Красный снег - Александр Пензенский
Шрифт:
Интервал:
Закладка:
Матушкин и Силантий Иванович, узнав, что рассказал Хабибуллин, тоже повинились, подтвердив все сказанное татарином. Жоржик упорствовал – хоть в убийстве Симановых его никто из подельников не обвинял и даже наоборот, все твердили, что сам Жоржик люто запрещал рукоприкладство, но младший Боровнин был на его совести. Однако и Жоржик, прочитав показания товарищей, долго матерился, но сдался.
Боровнина объявили в розыск. Шли недели, затем месяцы – и ничего.
В мае пришла новость от следователя Волошина: в Поповщине померла старуха Боровнина. Ее обнаружил дьячок.

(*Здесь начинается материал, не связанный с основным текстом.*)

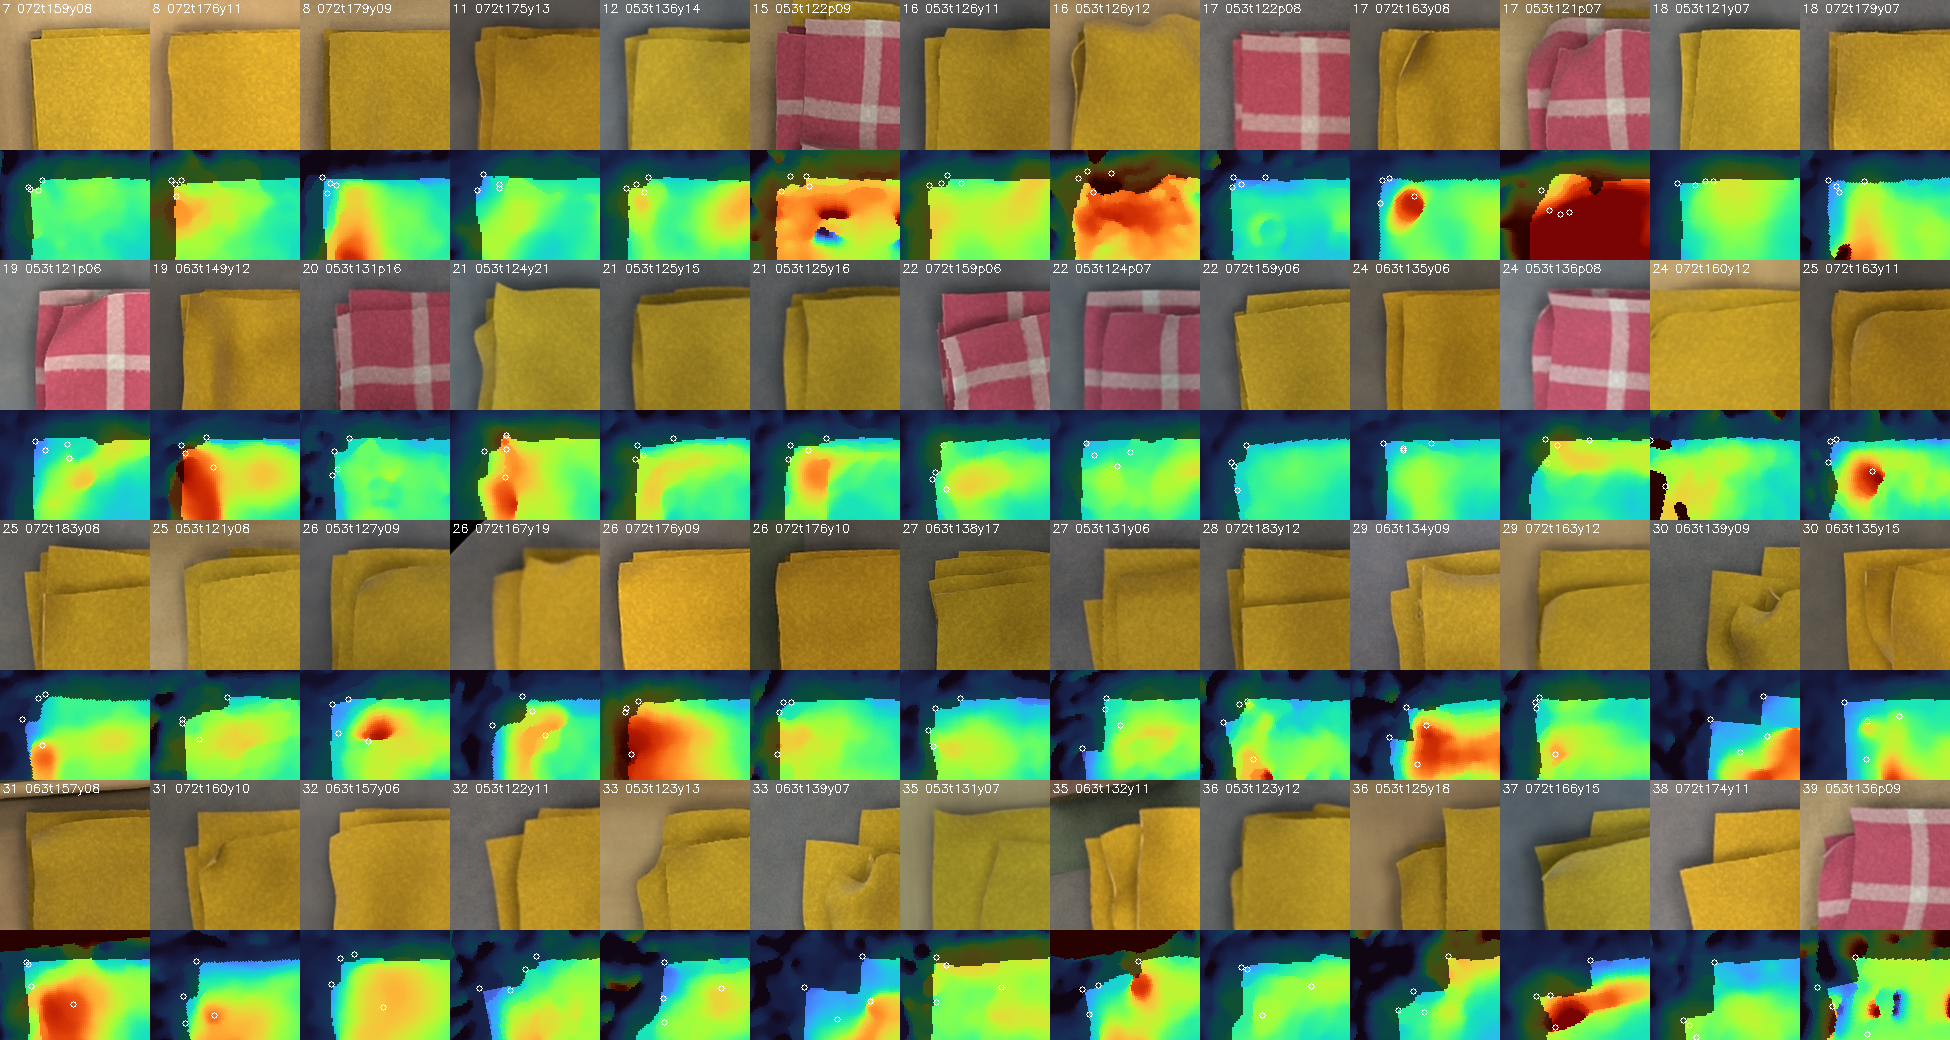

Бабка сидела у окна, выходившего на улицу, на калитку, привалившись головой к наличнику, будто высматривала кого-то.
На похороны отрядили двух волкодавов из «летучего» под руководством Маршала. Но сын хоронить мать не приехал. Пропала где-то на просторах огромной империи песчинка по имени Николай Боровнин.
Часть 2
18 декабря 1911 года. Санкт-Петербург, больница Святителя Николая. 3 часа 17 минут
В правом углу, прямо под потолком, раскачивался на тонкой серебряной нитке паучок Алешка. В подвальной каморке поддувало из высокого щелеватого окошка, и сквозняки причудливо прокладывали свои пути через Алешкино логово, летом загоняя в его сети мошкару, а зимой перебирая тонкие струны паутины, заставляя пританцовывать заготовленные на голодные времена запасы.
По ночному времени паука Николаю видно не было: лампу он зажигать не стал – керосин-то уже боле двух рублей за ведро, а уличного света хватало для того, чтобы скинуть сапоги с полушубком и найти кровать, но чтоб разглядеть паучка – нет, не дотягивал уличный фонарь до Алешкиного угла. Но Николай точно знал: там он, ждет весны, вяло перебирает мохнатыми ножками, то удлиняя, то прибирая нитку.
Паук в каморке жил всегда. Может, не один и тот же – вряд ли бывают многоногие, которые бы до трех лет жили. Но Николай у паука метрику не спрашивал – как нарек соседа в первый же день Алешкой, в честь брата малого, так с тех пор и величал.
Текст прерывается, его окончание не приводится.